Холодный март, зато сухой.
Горчащий, мятный март
Пахтает мысли чепухой,
А время – шагом марш,
Через метель Свиридова
В романс его души,
Тамбурмажор невидимый
Простительно спешит.
Признателен, док. Взаимно. И до чего же приятно, когда можно сказать "взаимно", не кривя душой. Хуже визита придурковатых критиков (их послать легко), когда хорошему визитёру затрудняешься ответить добром на добро. А "ТЕНИ" - страшное, первые четыре строки - не для разгона пера, но сразу всерьёз. "Я тяготею к постоянсту" просто - )))
А как же "тамбурмажор" ? Я его полчаса вспоминал: должно же, ну, должно быть подходящее слово!)
Насчёт редкостей в поэзии, Клюева считаю великой сокровищницей, россыпь драгоценных необработанных камней.
О, сил нет какое прекрасное напомнили! Да, из лучших...

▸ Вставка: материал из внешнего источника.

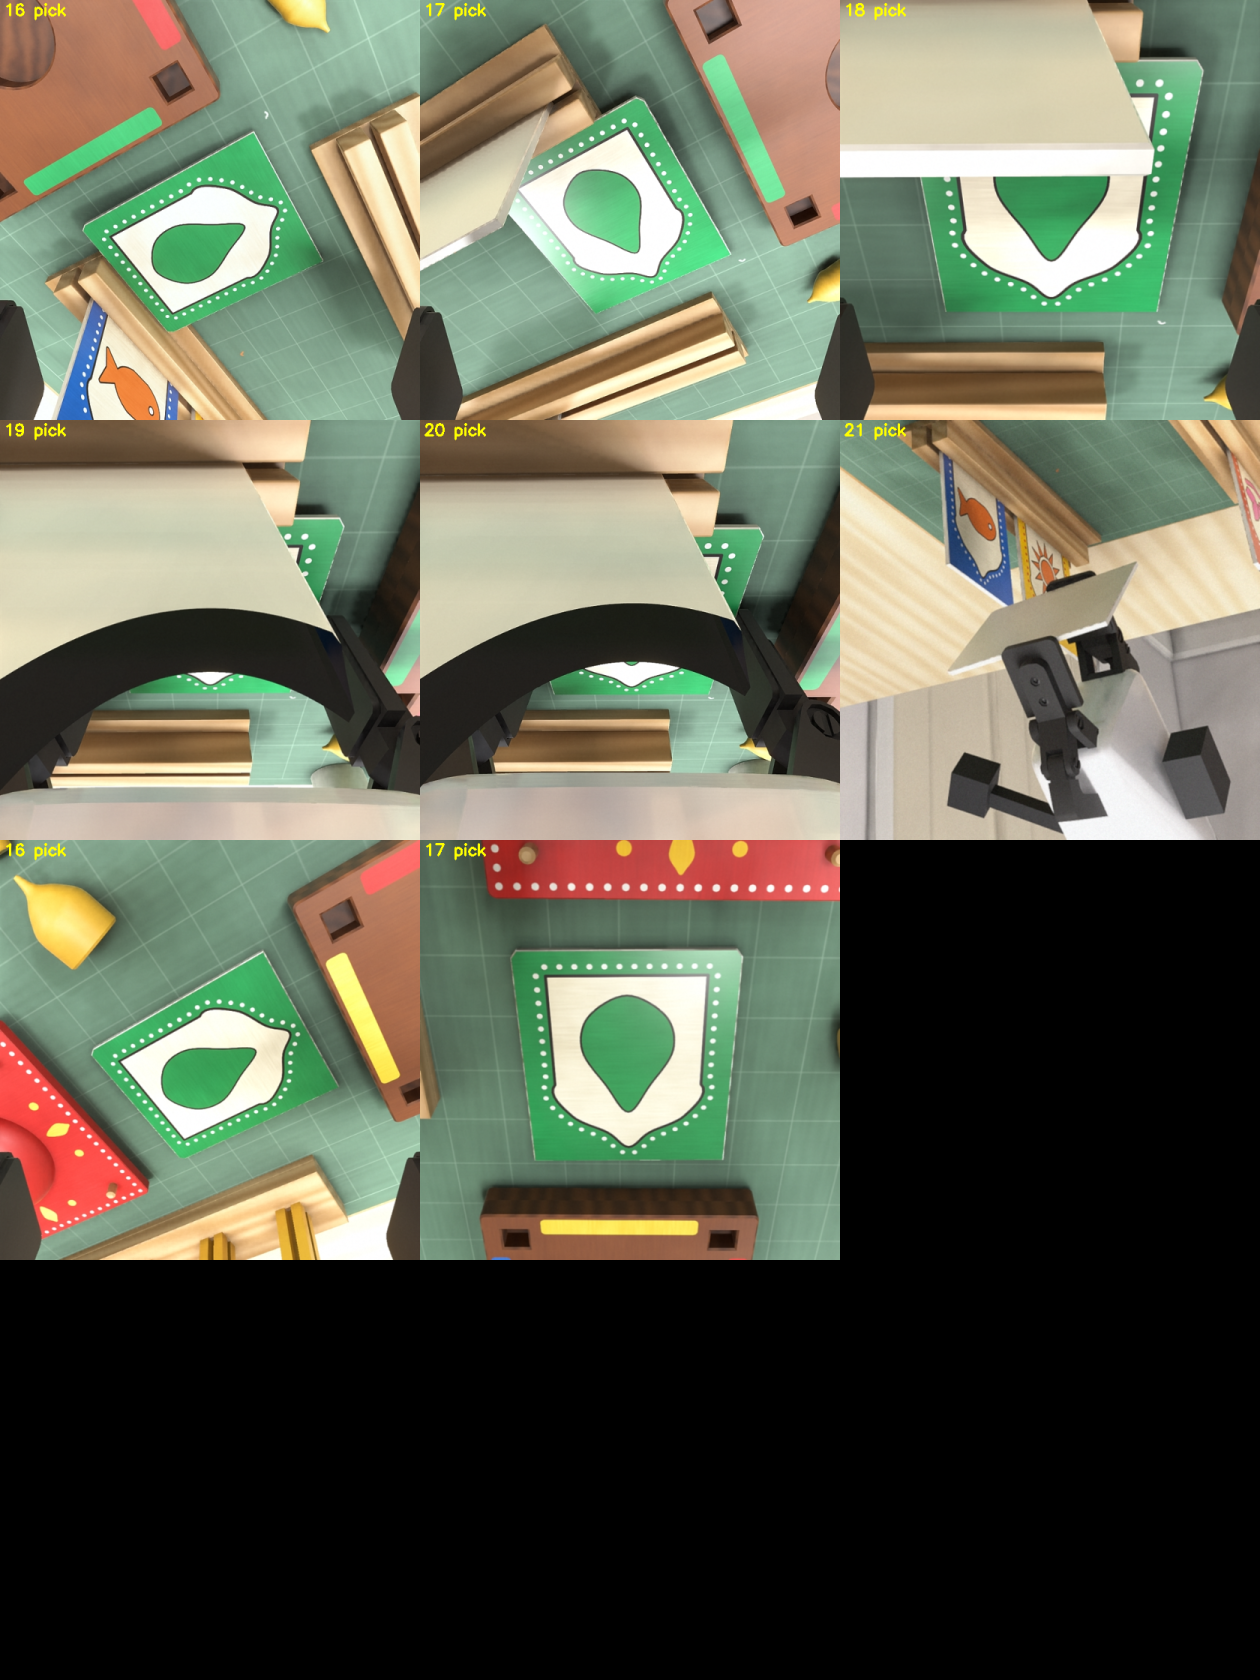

Я подразумевал большую вещь, про то как погибал великий Сиг, сдирая чешую и плавни. Со своей стороны из лучших вижу это:
Сготовить деду круп, помочь развесить сети,
Лучину засветить и, слушая пургу,
Как в сказке, задремать на тридевять столетий,
В Садко оборотясь иль в вещего Вольгу.
«Гей, други! Не в бою, а в гуслях нам удача,-
Соловке-игруну претит вороний грай…»
С палатей смотрит Жуть, гудит, как било, Лаче,
И деду под кошмой приснился красный рай.
Там горы-куличи и сыченые реки,
У чаек и гагар по мисе яйцо…
Лучина точит смоль, смежив печурки-веки,
Теплынью дышит печь — ночной избы лицо.
Но уж рыжеет даль, пурговою метлищей
Рассвет сметает темь, как из сусека сор,
И слышно, как сова, спеша засесть в дуплище,
Гогочет и шипит на солнечный костер.
Почуя скитный звон, встает с лежанки бабка,
Над ней пятно зари, как венчик у святых,
А Лаче ткет валы размашисто и хлябко,
Теряяся во мхах и далях ветровых.
Оно цвета камня "лабрадор", он же "беломорит", только самого лёгкого цвета, со всеми переходами от зелени до солнца, разбавленными десять к одному. И хочется, и совершенно невозможно читать вслух, пейзажная лирика не терпит ни капли фальшивой экспрессии.